GIVE A PIECE OF BLANK PAPER TO A KID, give them some paints, they will automatically create great work—great colour, forms, lines, space—without knowing much about art. That’s the kind of artist I want to be.
I STUDIED with Liu Kang at a very young age, 11 or 12, drawing and things. But it was Chen Wen Hsi who really inspired me. I looked at him, he would constantly stay in the studio, paint, not much socialising. I don’t think he had any bad habits. That inspired me.
INSPIRATION is more important than learning.
ART IS ACHIEVED through your own experiments, your own practice, your own hard work. It’s not something somebody can teach you. It cannot be taught. It can only be inspired.
THE MAIN THING IS you have to make a painting breathe. You have to give it life. That life makes a great painting. No matter what kind of painting it is, traditional or contemporary, all the great artists of the past bring life to their work. If it’s dead, kaput. So, I’m constantly fighting to achieve that.
I’LL FOCUS ON THE DETAILS, study a little patch, alter it. But then, you have to constantly step back and look at the bigger picture.
KNOWING when a work of art is finished is like when you accomplish a sexual encounter with a woman— when it’s done, you know it’s done.
A LOT OF EUROPEAN ARTISTS lead an exotic lifestyle, a more exciting life than most people. This kind of experience in life, I think, generates a great deal of energy that then goes into your writing, or your painting, or your music.
EXPERIENCE is the fuel for us, as artists.
EACH MAN IS DIFFERENT, each person is different, what you learn is what you are. It’s not “you are what you eat”—what you learn is what you are. So, all the things that I’ve learnt, experienced, encountered over the years, they have come to make me who I am. That’s what I’m translating into my work.

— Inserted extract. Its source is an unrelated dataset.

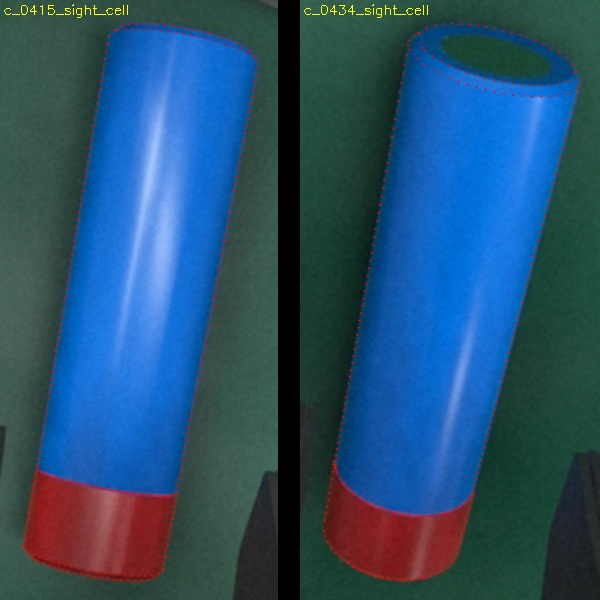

I LOVE THE FEMALE FORM. All the great artists will tell you the same thing. The lines, the textures, the curves are almost like a landscape. You’ve got hills, valleys, streams...
IT’S IMPORTANT to have good friends. Correct friends. If you have the wrong type of friends, you become the wrong kind of person.
AN ART CAREER IS A MARATHON. You’ve got to keep running, keep fighting. I had to make a living, so I did all kinds of jobs. Through this, you learn. Life is formed by your experiences.
I THINK HUMAN BEINGS are still uncivilised in many senses. Just like in the primitive days, we’re still fighting over a piece of meat—but today, a piece of meat means money and power.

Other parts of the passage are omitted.